What is man that Thou art mindful of him,
Thou Infinite One—but even more, what is the son of a fallen race, that yea Thou wouldst visit him, Thou Holy One;
yea what is the sinner that Thy Son wouldst come into the world because of him,
not to judge but to save,
not to make known His own dwelling place so that the lost might seek Him,
but in order to seek out that which is lost,
having no dens such as wild beasts have,
having no place on which to lay his head,
knowing hunger in the desert, thirst on the Cross.
Lord, Father of compassion! What is man able to do for such great benefits;
he is not even able to give Thee thanks without Thee.
Teach us then the humble discernment of true intelligence that,
as a broken heart sighs under the weight of its guilt.
saying in its sorrow: "It is impossible! it is impossible that God is able to show such compassion,"
so that the one who appropriates this assurance in faith must also say in his joy,
"it is impossible."
If death too seemed to separate those who love one another and again they were given to each other,
their first cry at the moment of their reunion would be, "it is impossible."

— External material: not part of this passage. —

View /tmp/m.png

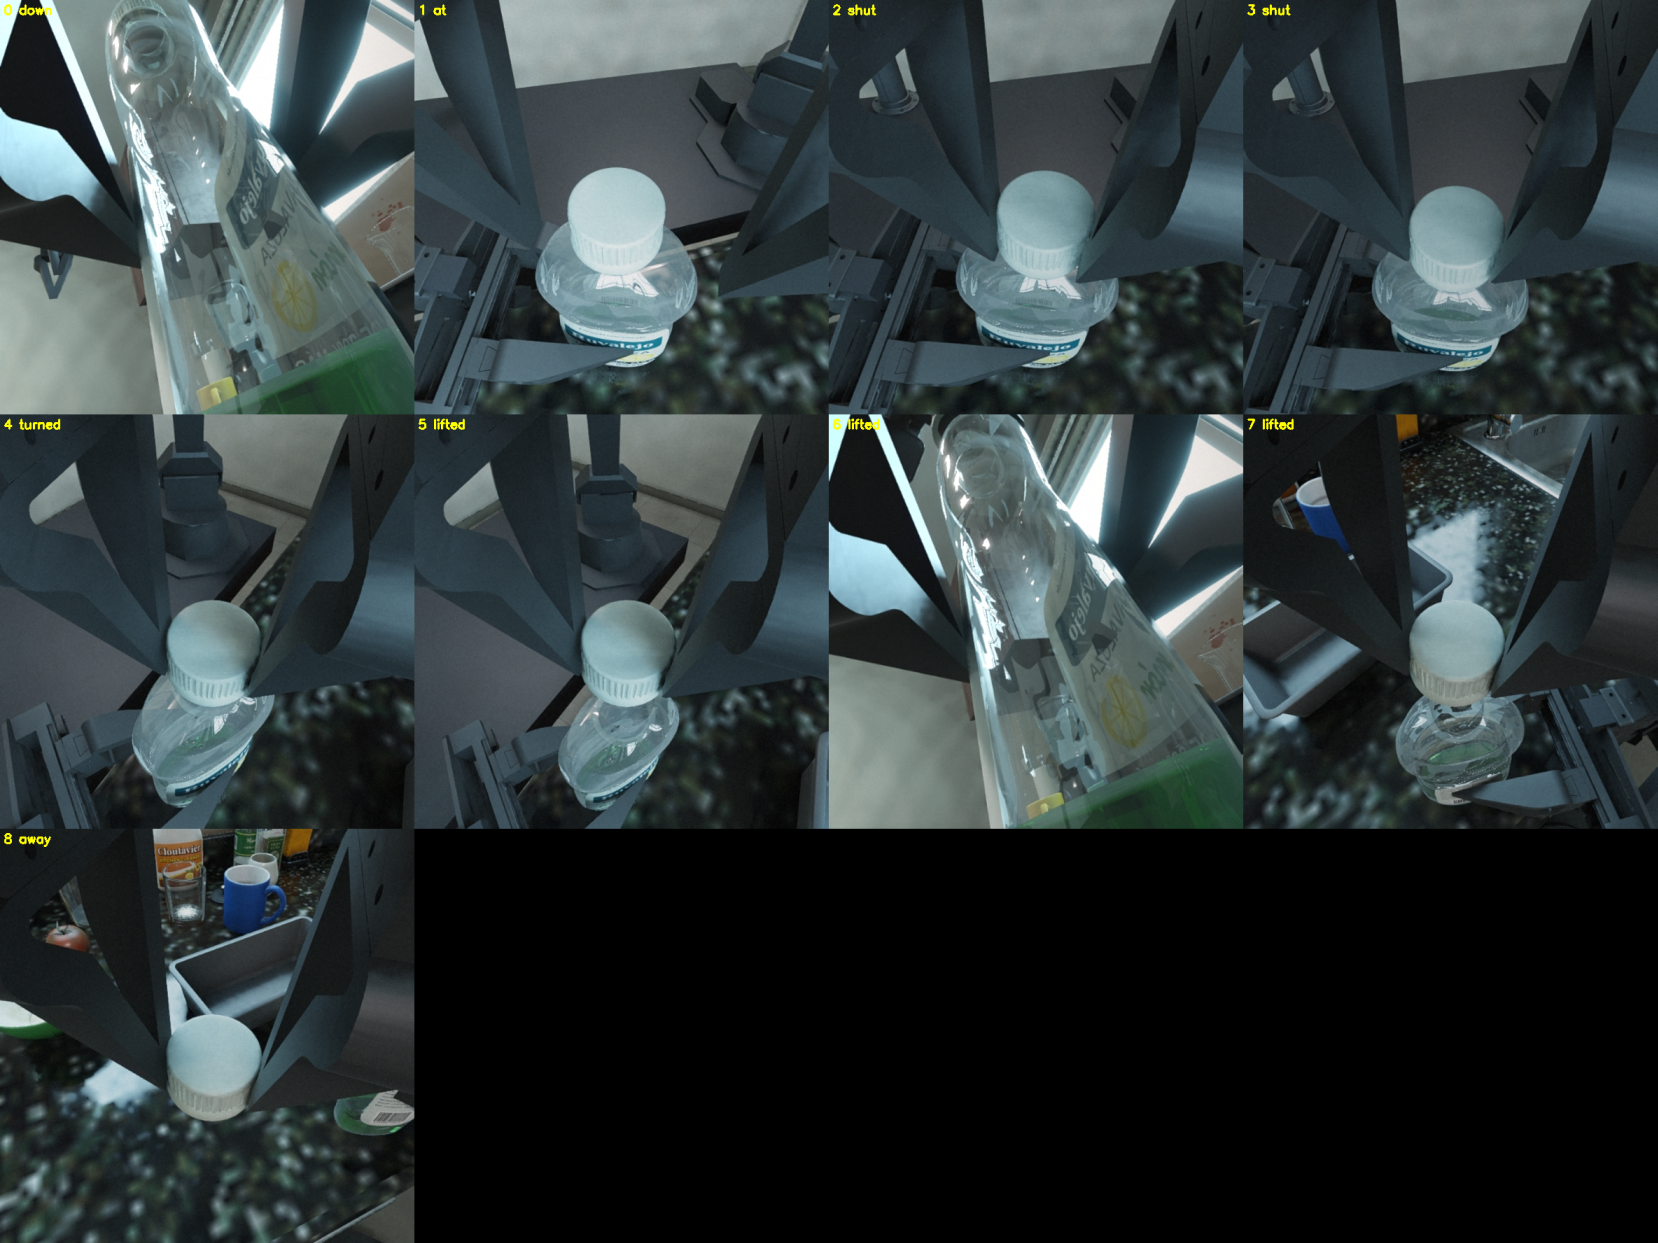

And this joyous message of Thy compassion, Father in Heaven, even if man has heard it since his tender infancy, is not for that the less incomprehensible!
And even if man meditates on it day by day, it does not become for that less incomprehensible!
Was then Thy incomprehensible mercy like that of a man, which disappeared on closer acquaintance,
like the happiness of those who loved each other once in days of old incomprehensible (then) but not any more.
O torpid human reason!
O guileful earthly wisdom!
O cold thought of slumbering faith!
O miserable forgetfulness of the cold heart!
No, Lord, keep Thou everyone who believes in Thee
in the proper humble understanding and deliver him from evil.

Søren Kierkegaard was a Danish philosopher whose meditations, journals, and sermons were catalysts for the Christian existentialist movement. A large portion of his prayers in his journals have been edited by Perry D. LeFevre into a lovely edition with a detailed introduction called The Prayers of Kierkegaard (University of Chicago Press, 1956), from which this prayer has been taken.